I think it’s fine to date to get back on the horse so to speak but don’t set expectations. Just have a bit of fun. Not every relationship needs to be deadly series and committed from day one. So many people split and then end up with the first person that comes along. You don’t need to do that.

Summerhillsquare · 23/01/2024 21:17

You're taking it far too seriously...and actually I don't think there are any emotionally open etc men who are single and middle aged tbh. Sorry, not positive I know, but it's a bear pit, only approach if confident and resilient!

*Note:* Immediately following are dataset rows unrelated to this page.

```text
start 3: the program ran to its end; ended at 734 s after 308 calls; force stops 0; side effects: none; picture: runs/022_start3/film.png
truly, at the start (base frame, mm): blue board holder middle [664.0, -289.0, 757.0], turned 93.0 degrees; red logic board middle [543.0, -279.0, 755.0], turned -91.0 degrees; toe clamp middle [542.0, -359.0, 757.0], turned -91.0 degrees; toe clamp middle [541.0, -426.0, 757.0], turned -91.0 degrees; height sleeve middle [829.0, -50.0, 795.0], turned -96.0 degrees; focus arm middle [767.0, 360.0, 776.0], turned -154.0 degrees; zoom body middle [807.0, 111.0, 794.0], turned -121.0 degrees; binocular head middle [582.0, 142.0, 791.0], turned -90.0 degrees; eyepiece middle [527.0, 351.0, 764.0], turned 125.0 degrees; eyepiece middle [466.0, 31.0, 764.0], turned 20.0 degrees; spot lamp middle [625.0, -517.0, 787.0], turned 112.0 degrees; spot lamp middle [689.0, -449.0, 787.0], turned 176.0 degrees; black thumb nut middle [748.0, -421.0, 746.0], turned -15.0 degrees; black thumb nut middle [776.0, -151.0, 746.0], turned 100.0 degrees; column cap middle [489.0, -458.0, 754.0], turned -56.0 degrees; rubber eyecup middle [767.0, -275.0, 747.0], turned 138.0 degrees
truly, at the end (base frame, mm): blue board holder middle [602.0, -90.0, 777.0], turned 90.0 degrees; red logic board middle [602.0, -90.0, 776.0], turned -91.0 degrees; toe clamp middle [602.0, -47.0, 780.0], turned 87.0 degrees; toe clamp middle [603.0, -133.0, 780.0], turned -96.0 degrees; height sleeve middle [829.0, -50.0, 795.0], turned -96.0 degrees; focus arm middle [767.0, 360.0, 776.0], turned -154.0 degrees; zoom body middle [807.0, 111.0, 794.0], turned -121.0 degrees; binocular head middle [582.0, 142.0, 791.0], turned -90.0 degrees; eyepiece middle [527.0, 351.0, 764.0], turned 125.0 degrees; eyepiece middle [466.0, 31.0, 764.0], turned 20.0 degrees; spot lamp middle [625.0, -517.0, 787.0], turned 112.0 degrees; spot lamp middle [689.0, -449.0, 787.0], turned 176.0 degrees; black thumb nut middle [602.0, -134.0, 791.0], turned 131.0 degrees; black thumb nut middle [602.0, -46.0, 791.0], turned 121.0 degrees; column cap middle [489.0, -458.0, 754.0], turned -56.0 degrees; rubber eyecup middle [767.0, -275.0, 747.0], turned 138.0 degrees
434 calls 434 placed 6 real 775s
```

Purplestarboat · 23/01/2024 21:27

@Ktyr @Summerhillsquare yes maybe I am taking it all too seriously! I think coming out of a long marriage I was just assuming that my next relationship would also be a committed one for some reason. I can't really imagine dating in a lighthearted way just to have fun, I would always think that unless I really liked the guy I would rather stay at home on my own. But that's probably the wrong approach for dating these days as you've probably got to go on many dates before finding someone you like!

OP posts:
MsGrumpytrousers · 23/01/2024 21:30

I would find a hobby where you can meet men and socialise without dating them.

Choir or choral society? Badminton or bowls club? Bell ringing? Get an allotment? Something where the men are incidental.